Выпростав ноги из пледа, я сажусь, отыскиваю в полумраке ламповый шнур с кнопкой выключателя и зажигаю свет. На часах — без четверти пять утра, время беспробудно спать и видеть второй, третий, четвертый сон — как кому повезет. Мне повезло — на один, но зато какой! Я закрываю глаза и усилием воли приманиваю к себе недавнее видение, но увы… Мартышкин труд, иначе не скажешь.

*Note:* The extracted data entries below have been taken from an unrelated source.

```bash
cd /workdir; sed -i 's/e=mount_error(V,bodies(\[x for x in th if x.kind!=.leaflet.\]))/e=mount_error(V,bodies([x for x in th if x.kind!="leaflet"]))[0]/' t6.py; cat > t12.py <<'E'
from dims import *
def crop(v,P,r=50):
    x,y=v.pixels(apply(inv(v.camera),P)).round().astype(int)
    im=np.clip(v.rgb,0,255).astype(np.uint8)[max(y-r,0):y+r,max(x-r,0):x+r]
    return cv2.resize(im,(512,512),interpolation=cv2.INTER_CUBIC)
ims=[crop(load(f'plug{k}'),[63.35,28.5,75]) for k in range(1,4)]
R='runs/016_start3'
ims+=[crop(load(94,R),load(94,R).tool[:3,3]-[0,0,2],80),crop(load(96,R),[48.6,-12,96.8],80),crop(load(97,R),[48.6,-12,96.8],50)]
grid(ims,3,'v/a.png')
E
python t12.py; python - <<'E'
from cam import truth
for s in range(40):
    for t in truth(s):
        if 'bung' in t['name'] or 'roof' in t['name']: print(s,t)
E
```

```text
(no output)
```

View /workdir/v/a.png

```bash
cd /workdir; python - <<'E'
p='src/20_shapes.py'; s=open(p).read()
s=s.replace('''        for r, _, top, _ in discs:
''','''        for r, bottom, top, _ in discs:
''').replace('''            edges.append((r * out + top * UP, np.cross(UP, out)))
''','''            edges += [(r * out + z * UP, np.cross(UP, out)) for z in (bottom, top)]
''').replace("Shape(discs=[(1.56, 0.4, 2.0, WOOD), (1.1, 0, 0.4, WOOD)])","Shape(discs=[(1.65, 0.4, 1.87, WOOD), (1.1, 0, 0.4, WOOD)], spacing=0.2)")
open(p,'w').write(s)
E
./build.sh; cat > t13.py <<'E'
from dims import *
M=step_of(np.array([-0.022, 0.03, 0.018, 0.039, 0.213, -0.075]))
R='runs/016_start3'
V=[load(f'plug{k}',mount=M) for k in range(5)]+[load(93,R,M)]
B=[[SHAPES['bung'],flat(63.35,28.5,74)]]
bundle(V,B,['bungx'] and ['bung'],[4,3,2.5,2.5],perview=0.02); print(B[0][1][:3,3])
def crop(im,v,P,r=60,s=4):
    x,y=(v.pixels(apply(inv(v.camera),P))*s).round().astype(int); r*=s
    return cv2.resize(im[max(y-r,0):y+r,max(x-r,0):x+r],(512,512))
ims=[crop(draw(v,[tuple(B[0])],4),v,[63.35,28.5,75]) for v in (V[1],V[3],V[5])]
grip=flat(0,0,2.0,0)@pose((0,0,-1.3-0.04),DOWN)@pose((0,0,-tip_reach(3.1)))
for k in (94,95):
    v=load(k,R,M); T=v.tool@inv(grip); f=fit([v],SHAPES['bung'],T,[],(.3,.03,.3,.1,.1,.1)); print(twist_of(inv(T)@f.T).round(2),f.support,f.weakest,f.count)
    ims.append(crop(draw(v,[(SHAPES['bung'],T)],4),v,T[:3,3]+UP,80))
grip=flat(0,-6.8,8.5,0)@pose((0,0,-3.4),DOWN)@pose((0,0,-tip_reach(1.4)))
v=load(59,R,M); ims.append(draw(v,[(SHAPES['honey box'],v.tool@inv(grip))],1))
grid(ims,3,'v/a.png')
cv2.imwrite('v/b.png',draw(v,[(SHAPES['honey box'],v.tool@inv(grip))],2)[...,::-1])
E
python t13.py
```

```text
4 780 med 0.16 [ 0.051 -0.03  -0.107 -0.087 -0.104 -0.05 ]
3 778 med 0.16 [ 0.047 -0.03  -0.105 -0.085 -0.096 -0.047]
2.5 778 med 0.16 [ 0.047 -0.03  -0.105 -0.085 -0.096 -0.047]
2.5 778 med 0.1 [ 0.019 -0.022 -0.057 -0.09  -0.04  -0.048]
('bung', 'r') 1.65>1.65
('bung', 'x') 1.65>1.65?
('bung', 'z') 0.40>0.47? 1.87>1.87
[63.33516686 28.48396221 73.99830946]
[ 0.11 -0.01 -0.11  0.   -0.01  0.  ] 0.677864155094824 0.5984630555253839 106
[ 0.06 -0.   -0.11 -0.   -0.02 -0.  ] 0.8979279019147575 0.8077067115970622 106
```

Последнее время я только и делаю, что пытаюсь вернуть то одно, то другое. Вероятно, так поступает человек, у которого все в прошлом. Черт подери, какое прискорбное подведение итогов!
Я встаю, нашариваю шлепанцы и пускаюсь в путь по темному дому. Ну уж нет, да здравствует свет! Пусть горят люстры под потолком, бра на стенах, настольная лампа у меня в кабинете! Праздник еще не закончился, поезд недвижно стоит на полустанке! Да здравствует мгновение, в котором я теперь обитаю!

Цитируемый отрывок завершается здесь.